Cini Renzo, Moore Scott J., Marzilli Luigi G.
Department of Chemical and Biosystem Sciences and Technologies, University of Siena, Pian dei Mantellini 44, I-53100 Siena, Italy, and Department of Chemistry, Emory University, Atlanta, Georgia 30322.
Inorg Chem. 1998 Dec 28;37(26):6890-6897. doi: 10.1021/ic980666i.

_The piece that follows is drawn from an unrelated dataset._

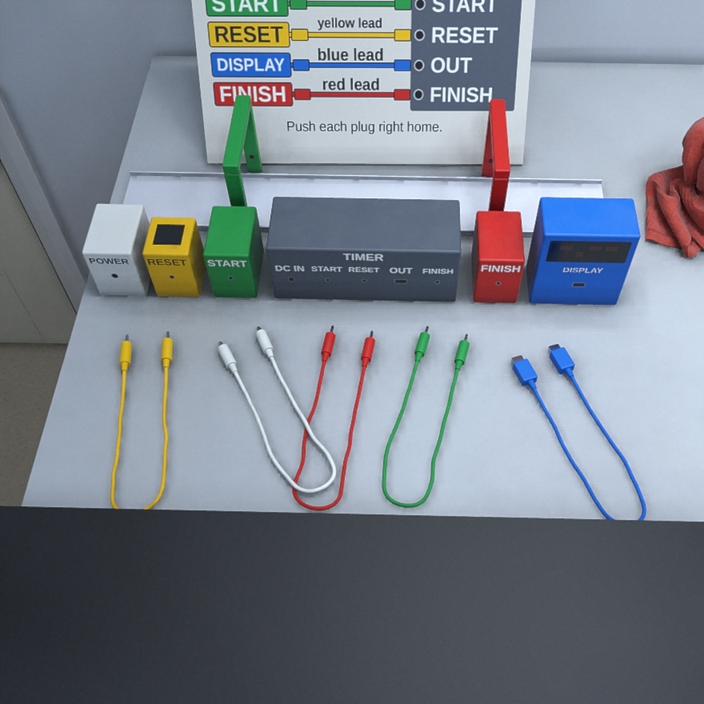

The CH(2)OCH(3) ligand has a large trans influence comparable to that of bulky alkyl groups but lacks the complication of marked steric effects. However, crystals of model complexes with this ligand have proved difficult to obtain. The crystal structures of the cobaloximes reported here, Me(3)BzmCo(DH)(2)CH(2)OCH(3).0.6CH(3)OH (1) and 4-MepyCo(DH)(2)CH(2)OCH(3) (2) [DH = monoanion of dimethylglyoxime, Me(3)Bzm = 1,5,6-trimethylbenzimidazole, and 4-Mepy = 4-methylpyridine], triple the number of cobaloxime structures with CH(2)OCH(3). Also, these are the first structures in this class of models with an N-donor planar heterocyclic axial donor ligand, L. The planes of the Me(3)Bzm and 4-Mepy ligands are almost perpendicular to the respective planes of the four equatorial DH nitrogen donors and bisect the (O(-))N-Co-N(OH) angles. The Co-N(L) bond distances average 2.096(2) Å, confirming the strong trans influence of CH(2)OCH(3). Geometry optimization via molecular mechanics using MacroModel 5.0 and an AMBER-type force field was applied to both cobaloxime-type and imine/oxime-type B(12) models. In our initial work with some imine/oxime models, the calculated structures did not compare well to the solid-state structures. Therefore, adjustments to the force field were evaluated. The major adjustment that improved the fit of the computed and experimental structures was an approximately 10% reduction of the van der Waals (vdw) parameters for both the N donors and the C(sp(2)) atoms linked to the N donors; this adjustment may reflect the electron-withdrawing effect of the metal center. Analysis of (1)H-(13)C coupling constants of Me(3)Bzm lends support to the concept that the atoms in the ligands were modified, but only slightly, by the metal center. To reproduce the dependence of geometric features on the trans influence, different force field parameters for L-Co bonds were used for compounds with weak (Cl) and those with strong (CH(2)OCH(3)) trans influence ligands. These small modifications allowed us to model the structural features of both classes of models well.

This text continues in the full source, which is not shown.